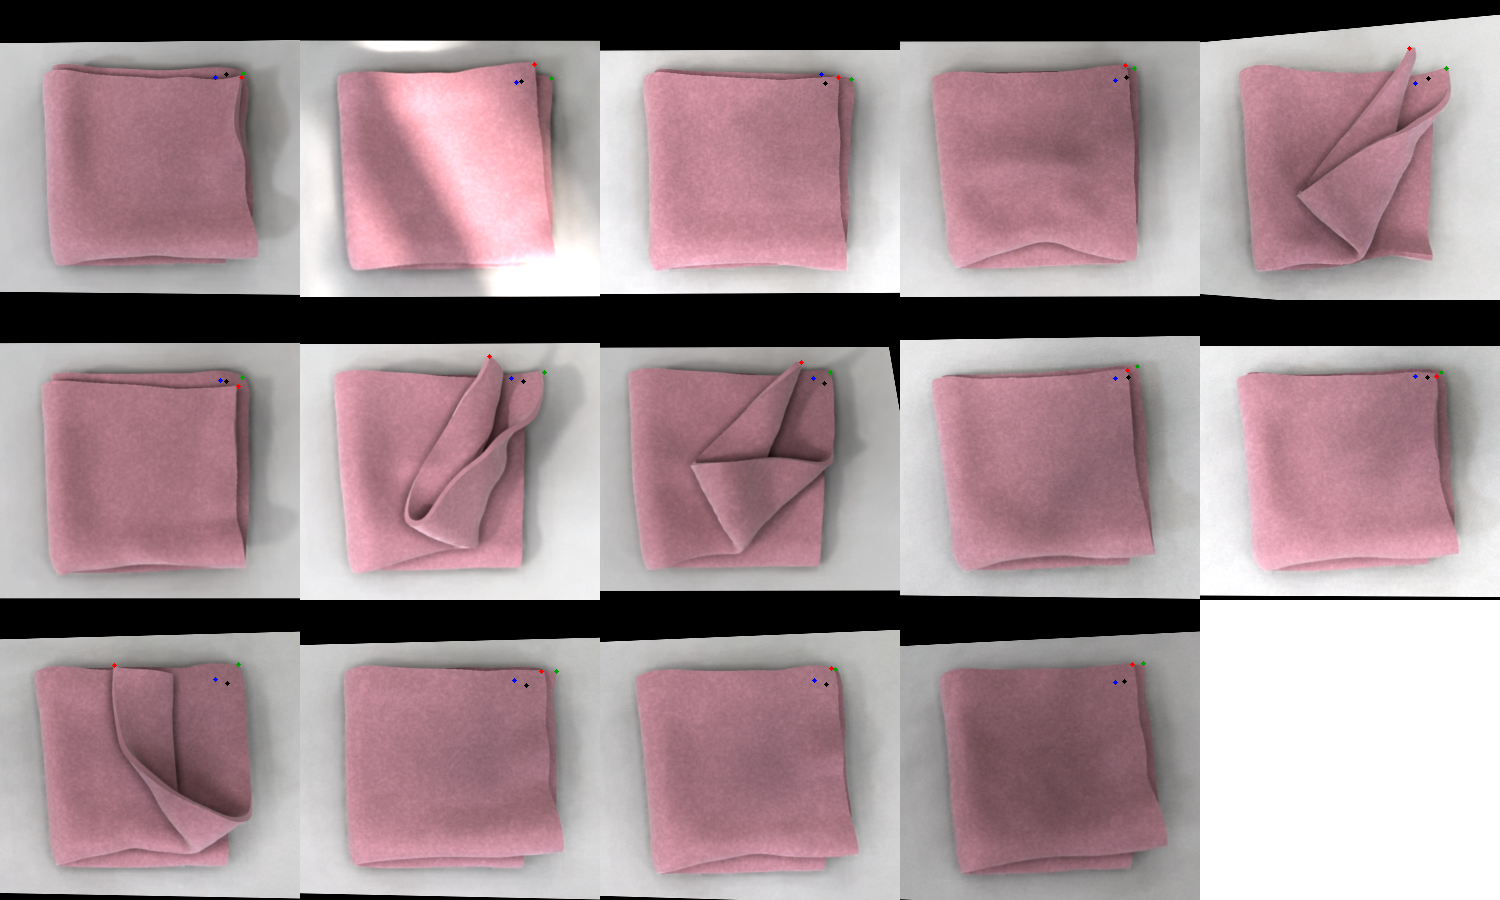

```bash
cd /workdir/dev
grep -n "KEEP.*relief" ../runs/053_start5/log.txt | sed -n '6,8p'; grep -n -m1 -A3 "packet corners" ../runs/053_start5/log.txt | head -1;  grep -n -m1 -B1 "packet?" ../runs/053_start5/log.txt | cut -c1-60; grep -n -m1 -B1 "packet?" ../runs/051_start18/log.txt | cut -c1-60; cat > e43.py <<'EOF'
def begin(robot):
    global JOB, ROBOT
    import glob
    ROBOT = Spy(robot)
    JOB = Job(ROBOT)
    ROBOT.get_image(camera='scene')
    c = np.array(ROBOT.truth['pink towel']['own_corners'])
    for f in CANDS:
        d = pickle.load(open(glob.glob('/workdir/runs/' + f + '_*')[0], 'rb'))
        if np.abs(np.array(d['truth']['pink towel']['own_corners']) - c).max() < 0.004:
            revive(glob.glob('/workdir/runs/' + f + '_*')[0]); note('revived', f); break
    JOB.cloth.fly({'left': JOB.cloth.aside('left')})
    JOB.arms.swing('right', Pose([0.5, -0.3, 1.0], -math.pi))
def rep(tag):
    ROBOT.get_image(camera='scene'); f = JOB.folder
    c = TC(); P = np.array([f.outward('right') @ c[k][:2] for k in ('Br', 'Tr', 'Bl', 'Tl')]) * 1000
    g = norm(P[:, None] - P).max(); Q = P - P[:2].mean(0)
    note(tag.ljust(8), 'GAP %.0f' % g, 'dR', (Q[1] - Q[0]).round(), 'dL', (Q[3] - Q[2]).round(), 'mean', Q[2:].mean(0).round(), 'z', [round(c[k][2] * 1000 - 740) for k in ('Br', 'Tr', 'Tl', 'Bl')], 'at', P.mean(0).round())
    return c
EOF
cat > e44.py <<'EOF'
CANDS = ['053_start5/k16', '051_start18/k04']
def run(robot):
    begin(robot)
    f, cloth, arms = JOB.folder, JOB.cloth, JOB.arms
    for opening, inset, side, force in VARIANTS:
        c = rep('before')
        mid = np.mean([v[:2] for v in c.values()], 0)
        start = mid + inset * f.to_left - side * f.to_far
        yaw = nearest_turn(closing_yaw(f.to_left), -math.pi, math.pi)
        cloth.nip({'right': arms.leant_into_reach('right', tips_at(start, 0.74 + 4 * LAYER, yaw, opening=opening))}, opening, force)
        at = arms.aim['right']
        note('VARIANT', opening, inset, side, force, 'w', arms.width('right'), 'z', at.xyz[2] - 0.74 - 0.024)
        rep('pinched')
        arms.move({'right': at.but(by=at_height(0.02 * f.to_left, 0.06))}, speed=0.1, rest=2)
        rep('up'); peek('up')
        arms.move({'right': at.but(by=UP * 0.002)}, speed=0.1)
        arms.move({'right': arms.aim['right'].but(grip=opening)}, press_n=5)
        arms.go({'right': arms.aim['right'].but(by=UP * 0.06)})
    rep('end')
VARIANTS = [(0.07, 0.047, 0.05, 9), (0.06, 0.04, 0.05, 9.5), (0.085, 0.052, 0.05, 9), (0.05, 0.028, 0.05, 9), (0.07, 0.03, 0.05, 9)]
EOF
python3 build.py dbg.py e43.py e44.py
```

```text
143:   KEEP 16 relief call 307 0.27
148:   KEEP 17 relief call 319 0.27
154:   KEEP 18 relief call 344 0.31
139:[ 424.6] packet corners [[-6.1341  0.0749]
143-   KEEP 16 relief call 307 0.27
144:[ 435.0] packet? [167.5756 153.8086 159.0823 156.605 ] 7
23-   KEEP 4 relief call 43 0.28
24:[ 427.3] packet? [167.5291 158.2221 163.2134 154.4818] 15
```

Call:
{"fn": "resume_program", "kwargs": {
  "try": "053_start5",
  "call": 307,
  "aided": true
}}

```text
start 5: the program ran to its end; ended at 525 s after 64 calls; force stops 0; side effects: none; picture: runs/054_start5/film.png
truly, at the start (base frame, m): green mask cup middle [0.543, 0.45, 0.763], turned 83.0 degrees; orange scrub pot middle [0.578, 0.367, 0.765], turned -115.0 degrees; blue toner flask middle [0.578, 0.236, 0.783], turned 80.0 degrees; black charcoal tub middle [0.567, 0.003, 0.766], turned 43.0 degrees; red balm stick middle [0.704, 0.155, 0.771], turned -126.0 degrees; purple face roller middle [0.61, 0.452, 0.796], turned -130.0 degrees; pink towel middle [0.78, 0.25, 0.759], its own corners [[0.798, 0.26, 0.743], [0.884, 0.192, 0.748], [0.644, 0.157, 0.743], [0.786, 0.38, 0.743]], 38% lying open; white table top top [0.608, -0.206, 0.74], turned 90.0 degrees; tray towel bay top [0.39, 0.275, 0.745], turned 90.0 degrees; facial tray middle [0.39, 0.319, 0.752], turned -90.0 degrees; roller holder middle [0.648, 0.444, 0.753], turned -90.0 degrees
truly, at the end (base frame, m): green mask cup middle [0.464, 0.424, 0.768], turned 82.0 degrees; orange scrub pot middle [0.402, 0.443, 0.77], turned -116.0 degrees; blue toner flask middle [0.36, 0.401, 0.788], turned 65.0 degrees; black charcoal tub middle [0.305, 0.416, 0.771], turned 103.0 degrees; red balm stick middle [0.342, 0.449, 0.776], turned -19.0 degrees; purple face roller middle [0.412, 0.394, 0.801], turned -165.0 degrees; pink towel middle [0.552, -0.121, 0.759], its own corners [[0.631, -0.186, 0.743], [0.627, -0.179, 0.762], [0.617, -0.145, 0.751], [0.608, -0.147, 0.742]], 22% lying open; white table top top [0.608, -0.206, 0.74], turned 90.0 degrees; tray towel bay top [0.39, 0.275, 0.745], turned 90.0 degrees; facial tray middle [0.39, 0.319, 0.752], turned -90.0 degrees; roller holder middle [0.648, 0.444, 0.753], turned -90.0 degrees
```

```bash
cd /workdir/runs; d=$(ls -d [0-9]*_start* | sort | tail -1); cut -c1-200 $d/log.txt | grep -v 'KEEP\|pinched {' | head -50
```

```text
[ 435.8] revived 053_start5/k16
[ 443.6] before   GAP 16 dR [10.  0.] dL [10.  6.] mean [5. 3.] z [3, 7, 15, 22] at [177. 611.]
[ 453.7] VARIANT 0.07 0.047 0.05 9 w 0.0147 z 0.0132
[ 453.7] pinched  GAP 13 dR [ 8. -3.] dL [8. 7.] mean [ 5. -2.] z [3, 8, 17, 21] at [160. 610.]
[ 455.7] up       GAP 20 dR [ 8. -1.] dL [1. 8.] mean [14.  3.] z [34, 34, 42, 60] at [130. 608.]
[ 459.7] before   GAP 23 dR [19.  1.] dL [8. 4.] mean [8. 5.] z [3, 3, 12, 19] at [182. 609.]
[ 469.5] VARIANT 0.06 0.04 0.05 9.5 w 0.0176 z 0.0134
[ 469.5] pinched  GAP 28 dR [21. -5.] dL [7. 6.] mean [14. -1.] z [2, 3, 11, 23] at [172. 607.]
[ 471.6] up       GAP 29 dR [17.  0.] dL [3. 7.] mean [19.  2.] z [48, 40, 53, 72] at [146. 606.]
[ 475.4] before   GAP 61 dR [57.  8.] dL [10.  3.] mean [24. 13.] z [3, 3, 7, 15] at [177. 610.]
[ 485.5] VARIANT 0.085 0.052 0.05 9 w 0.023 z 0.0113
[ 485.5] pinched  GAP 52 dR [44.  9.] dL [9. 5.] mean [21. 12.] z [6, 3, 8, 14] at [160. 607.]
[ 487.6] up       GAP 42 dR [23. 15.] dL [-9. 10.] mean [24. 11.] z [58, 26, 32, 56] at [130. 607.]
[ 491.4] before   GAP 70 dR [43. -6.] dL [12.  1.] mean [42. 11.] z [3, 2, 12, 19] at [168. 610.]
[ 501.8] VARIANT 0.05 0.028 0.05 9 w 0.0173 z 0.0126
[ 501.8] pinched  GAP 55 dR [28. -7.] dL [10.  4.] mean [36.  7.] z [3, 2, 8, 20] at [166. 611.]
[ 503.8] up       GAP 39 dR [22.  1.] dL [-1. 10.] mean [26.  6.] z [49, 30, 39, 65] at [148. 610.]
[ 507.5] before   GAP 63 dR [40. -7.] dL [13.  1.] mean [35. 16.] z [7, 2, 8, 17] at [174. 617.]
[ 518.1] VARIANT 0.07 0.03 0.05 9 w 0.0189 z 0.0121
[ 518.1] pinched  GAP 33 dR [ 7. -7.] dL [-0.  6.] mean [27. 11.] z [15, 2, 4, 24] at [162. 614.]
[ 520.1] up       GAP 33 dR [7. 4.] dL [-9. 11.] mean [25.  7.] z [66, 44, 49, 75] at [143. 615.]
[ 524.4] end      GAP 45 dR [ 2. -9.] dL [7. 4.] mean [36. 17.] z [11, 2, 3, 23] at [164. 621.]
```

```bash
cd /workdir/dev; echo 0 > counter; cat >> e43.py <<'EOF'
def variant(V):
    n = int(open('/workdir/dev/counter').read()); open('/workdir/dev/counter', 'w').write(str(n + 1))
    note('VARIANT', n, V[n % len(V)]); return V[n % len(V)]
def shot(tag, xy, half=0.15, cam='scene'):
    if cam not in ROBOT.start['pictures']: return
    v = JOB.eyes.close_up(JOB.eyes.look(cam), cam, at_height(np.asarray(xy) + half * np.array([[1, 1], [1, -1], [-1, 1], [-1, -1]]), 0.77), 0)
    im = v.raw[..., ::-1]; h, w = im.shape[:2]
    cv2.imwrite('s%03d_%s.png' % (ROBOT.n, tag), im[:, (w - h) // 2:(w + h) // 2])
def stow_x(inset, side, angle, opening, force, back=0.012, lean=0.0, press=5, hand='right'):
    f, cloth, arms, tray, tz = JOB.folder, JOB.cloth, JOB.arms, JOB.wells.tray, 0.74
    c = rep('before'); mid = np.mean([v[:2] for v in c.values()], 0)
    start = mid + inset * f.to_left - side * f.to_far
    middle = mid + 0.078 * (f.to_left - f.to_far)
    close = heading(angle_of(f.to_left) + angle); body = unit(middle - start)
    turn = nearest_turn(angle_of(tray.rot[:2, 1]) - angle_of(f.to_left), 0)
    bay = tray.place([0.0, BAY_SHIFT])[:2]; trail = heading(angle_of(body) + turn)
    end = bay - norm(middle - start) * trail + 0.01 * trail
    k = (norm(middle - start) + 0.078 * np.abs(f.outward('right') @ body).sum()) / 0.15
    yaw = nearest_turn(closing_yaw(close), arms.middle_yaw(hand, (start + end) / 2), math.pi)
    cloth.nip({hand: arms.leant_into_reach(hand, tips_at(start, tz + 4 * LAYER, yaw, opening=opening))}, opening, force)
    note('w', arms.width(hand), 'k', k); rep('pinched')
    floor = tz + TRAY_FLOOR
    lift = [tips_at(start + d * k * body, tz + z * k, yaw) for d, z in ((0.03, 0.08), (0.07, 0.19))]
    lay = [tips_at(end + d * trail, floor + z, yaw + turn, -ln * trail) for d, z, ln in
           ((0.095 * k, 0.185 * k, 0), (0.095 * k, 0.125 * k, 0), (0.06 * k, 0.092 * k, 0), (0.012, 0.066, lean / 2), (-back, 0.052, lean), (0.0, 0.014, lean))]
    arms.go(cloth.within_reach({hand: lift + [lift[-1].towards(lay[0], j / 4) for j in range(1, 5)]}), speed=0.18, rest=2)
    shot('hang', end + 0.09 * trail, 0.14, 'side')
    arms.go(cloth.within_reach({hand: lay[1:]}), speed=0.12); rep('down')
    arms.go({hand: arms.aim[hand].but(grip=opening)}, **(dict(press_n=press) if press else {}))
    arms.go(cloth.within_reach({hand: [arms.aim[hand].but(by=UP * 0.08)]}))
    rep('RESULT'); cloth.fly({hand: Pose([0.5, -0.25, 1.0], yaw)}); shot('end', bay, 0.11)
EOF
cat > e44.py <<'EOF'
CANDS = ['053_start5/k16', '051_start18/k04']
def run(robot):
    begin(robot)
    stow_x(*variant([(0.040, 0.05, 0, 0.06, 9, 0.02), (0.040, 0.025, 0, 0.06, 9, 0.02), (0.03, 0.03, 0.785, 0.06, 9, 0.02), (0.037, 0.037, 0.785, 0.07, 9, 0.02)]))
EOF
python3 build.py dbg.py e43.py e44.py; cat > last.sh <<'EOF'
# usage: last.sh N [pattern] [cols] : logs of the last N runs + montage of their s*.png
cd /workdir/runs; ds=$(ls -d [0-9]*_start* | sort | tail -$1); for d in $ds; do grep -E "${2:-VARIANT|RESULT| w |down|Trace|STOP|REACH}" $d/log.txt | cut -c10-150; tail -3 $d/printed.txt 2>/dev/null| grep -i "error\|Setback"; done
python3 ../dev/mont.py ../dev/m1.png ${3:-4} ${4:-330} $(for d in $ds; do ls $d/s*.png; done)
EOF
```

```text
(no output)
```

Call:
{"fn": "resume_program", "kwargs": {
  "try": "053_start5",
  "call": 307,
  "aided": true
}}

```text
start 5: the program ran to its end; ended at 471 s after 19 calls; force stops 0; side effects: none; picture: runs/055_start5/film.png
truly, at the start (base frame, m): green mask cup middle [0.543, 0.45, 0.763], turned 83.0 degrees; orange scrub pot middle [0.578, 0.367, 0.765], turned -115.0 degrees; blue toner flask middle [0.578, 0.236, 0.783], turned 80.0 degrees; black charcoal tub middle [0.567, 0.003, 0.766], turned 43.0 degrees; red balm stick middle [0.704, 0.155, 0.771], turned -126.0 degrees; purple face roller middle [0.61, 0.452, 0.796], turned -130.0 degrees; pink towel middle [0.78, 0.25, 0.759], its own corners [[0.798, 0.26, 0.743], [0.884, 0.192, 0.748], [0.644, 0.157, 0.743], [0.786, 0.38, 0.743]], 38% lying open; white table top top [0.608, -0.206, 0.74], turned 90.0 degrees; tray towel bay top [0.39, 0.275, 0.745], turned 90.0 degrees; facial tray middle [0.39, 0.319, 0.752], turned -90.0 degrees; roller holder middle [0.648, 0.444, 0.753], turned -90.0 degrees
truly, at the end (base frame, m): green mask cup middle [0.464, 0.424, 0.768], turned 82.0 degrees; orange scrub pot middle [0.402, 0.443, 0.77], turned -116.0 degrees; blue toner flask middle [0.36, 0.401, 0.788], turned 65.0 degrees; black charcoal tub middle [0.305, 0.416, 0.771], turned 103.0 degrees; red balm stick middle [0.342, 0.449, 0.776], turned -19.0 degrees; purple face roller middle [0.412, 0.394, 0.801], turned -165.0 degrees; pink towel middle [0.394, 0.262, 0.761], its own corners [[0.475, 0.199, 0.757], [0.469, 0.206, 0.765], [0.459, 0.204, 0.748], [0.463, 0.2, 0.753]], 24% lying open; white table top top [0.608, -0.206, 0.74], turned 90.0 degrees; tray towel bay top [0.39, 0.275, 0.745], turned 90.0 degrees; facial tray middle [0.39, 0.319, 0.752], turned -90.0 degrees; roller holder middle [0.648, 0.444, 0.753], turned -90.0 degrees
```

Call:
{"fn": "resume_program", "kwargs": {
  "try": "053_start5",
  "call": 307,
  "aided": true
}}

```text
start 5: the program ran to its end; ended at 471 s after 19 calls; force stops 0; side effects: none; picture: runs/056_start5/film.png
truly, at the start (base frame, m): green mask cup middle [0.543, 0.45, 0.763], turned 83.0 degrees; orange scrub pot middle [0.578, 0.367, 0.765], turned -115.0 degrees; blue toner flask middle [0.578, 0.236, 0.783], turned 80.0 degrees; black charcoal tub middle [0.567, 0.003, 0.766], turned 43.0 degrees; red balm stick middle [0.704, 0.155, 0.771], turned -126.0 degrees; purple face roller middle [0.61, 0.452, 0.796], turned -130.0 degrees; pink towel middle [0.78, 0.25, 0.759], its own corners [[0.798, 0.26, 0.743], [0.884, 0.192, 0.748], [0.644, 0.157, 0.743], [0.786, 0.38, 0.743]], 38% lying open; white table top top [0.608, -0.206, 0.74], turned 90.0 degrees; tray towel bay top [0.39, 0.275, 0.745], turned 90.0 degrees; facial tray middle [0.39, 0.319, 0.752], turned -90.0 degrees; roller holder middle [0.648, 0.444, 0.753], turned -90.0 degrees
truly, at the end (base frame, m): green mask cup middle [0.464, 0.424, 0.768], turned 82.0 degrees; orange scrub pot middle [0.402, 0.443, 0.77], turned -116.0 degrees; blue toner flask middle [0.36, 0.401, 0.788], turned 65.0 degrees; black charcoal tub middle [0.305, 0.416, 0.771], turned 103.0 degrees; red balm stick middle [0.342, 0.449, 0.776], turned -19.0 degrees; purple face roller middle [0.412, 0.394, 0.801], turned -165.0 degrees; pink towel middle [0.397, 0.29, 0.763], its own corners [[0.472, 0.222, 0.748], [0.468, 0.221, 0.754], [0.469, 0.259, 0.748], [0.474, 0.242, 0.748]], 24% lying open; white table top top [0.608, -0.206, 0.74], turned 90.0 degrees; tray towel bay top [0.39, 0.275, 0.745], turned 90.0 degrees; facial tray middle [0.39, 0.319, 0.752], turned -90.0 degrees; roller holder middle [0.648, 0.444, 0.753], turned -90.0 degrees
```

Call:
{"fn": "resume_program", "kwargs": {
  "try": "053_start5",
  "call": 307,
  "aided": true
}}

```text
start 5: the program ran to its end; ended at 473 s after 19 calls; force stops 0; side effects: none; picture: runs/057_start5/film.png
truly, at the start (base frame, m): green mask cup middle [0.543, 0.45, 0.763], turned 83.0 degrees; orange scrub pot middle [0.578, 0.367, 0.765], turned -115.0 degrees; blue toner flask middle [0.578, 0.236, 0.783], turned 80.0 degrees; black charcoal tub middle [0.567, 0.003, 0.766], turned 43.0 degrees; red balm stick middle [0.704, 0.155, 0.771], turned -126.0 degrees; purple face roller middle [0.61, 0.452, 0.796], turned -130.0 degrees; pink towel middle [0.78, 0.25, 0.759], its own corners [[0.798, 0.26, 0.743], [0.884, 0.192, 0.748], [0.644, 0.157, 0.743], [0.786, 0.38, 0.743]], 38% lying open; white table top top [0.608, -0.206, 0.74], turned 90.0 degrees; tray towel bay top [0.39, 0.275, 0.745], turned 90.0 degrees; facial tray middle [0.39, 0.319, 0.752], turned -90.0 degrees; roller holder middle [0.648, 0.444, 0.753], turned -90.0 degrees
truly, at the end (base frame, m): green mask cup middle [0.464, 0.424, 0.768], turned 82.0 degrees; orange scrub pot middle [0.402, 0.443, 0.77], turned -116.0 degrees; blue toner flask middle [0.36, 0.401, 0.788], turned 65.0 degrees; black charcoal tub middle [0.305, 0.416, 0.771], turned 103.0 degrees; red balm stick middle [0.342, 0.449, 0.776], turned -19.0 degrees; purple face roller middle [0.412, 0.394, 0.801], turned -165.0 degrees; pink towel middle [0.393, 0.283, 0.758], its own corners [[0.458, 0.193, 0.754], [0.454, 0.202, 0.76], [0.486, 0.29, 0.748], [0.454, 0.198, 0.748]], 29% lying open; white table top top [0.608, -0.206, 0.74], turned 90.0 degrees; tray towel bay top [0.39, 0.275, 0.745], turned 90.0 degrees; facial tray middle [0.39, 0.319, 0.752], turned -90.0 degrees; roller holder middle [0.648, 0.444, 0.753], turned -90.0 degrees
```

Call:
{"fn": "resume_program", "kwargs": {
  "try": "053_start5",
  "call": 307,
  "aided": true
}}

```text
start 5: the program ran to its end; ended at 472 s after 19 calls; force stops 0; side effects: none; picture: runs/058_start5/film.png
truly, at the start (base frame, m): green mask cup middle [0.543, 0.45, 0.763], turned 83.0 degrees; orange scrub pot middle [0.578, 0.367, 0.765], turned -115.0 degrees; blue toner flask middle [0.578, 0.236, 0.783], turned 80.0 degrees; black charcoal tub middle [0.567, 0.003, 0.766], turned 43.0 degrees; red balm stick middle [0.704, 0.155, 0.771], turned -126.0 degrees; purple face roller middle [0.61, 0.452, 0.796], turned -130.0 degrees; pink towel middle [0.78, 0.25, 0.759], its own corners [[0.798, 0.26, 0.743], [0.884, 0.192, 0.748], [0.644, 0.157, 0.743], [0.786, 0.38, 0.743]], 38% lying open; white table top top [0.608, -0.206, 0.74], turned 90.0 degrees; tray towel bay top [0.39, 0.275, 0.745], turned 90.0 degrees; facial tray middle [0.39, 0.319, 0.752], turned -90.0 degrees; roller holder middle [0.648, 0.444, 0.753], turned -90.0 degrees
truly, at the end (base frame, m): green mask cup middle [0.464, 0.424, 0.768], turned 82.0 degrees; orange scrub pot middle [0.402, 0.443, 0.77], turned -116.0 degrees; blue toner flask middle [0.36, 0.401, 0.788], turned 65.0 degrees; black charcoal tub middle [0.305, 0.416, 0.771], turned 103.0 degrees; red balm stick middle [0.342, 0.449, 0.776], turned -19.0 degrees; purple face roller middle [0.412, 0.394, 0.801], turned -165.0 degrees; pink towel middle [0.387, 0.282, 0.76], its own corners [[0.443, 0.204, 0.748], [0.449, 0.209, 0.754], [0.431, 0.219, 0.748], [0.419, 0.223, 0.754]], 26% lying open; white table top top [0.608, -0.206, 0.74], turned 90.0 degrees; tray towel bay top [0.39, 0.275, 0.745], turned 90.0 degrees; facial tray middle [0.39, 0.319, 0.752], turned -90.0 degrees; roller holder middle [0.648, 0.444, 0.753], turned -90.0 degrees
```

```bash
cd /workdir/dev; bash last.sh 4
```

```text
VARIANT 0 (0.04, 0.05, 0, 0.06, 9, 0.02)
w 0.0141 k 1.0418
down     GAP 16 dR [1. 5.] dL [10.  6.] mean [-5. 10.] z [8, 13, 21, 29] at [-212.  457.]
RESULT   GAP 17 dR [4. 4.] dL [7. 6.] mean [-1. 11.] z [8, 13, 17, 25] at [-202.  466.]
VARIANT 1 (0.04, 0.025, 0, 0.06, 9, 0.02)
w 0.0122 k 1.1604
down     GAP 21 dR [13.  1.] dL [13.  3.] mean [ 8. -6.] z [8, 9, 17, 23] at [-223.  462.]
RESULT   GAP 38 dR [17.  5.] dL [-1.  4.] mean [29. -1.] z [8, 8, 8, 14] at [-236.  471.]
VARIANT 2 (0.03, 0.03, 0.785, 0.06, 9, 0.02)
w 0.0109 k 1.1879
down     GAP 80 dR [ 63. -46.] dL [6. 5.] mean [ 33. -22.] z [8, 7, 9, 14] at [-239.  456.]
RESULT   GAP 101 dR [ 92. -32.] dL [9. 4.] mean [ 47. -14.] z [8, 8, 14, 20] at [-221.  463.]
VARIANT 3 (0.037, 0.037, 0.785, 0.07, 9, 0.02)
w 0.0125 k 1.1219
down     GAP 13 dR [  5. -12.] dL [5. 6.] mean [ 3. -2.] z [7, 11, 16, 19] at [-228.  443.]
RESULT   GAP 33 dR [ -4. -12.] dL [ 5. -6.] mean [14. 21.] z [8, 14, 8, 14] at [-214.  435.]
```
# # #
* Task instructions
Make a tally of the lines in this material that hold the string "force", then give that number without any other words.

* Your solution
10